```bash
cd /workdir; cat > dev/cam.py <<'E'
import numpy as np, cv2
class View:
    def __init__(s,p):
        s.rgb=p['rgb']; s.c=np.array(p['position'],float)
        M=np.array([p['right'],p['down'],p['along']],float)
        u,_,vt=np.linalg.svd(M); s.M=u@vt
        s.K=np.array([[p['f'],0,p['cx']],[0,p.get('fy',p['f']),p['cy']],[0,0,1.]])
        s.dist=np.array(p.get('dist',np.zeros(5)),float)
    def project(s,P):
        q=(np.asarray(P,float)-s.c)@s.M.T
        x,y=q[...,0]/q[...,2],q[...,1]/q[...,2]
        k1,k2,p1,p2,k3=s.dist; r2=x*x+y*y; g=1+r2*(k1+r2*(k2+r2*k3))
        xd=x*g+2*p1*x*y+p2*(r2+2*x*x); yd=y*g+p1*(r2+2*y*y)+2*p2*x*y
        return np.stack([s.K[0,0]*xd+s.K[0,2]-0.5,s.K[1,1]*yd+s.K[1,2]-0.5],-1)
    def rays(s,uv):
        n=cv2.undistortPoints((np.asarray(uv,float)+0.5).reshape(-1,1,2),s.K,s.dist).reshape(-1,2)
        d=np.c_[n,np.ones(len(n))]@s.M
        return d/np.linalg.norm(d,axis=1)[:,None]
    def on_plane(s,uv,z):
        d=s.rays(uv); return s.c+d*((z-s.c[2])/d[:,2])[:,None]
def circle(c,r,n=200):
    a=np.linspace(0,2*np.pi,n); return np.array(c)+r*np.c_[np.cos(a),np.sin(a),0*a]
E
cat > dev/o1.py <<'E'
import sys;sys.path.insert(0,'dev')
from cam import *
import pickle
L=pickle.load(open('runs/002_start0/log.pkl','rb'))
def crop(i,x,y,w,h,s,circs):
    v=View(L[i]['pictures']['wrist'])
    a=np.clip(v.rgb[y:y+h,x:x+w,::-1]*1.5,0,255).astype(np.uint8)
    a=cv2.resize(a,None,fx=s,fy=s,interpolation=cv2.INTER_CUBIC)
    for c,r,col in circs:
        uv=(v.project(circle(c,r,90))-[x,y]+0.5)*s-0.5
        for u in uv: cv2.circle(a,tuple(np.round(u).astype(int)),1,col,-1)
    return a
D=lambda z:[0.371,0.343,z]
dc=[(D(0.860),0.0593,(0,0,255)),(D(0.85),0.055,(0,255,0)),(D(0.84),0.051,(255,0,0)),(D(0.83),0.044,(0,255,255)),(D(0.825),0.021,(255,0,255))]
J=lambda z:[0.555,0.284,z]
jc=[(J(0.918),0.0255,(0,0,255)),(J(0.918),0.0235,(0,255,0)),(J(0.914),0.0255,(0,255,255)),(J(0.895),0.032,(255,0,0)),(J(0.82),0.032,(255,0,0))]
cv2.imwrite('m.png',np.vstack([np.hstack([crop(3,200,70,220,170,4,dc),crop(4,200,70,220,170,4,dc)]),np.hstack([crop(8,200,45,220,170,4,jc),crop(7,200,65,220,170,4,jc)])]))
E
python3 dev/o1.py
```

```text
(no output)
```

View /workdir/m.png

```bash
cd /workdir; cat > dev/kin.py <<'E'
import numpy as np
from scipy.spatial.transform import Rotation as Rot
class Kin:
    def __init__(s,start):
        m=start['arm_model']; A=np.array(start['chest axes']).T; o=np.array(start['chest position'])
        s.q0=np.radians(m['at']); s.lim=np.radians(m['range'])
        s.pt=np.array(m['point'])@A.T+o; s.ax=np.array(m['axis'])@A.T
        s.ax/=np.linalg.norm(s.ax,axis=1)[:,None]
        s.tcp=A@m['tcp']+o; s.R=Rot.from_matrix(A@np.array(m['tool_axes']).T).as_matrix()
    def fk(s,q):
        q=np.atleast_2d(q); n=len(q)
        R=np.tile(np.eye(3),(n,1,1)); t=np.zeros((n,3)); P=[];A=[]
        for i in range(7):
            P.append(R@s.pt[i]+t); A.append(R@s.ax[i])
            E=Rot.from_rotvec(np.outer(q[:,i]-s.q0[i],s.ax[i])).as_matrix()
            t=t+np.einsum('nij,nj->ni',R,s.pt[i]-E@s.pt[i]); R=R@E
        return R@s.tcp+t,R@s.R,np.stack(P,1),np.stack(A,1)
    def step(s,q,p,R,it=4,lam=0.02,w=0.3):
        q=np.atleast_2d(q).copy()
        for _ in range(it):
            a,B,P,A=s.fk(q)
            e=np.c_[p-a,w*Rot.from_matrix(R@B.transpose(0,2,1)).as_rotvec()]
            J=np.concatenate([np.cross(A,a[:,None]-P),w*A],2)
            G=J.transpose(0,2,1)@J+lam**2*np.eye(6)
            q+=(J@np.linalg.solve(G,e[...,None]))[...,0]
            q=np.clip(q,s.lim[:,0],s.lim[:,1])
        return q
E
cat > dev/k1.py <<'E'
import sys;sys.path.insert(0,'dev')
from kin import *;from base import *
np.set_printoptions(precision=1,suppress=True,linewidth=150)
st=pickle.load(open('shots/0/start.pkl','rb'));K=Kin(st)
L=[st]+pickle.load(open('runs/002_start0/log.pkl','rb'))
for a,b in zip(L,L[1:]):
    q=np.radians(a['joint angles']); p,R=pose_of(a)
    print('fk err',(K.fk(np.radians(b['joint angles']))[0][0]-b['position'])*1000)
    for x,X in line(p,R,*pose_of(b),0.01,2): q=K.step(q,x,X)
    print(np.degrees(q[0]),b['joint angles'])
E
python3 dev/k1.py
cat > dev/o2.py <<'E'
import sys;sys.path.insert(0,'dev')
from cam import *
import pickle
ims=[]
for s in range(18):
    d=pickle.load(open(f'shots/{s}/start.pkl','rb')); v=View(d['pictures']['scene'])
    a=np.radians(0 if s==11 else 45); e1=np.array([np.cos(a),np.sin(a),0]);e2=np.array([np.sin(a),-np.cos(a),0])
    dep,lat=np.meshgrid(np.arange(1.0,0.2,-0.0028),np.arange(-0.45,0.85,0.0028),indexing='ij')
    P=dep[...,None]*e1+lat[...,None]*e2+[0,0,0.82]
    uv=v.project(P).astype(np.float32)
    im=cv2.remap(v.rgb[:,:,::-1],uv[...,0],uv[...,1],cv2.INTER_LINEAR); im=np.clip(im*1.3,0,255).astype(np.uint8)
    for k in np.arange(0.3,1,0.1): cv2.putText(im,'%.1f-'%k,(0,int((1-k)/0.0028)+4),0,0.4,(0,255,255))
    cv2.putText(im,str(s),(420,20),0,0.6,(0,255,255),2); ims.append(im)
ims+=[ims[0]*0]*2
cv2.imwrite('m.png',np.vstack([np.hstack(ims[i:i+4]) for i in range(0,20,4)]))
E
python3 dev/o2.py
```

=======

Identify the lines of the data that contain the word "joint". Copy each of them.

    q=np.radians(a['joint angles']); p,R=pose_of(a)
    print('fk err',(K.fk(np.radians(b['joint angles']))[0][0]-b['position'])*1000)
    print(np.degrees(q[0]),b['joint angles'])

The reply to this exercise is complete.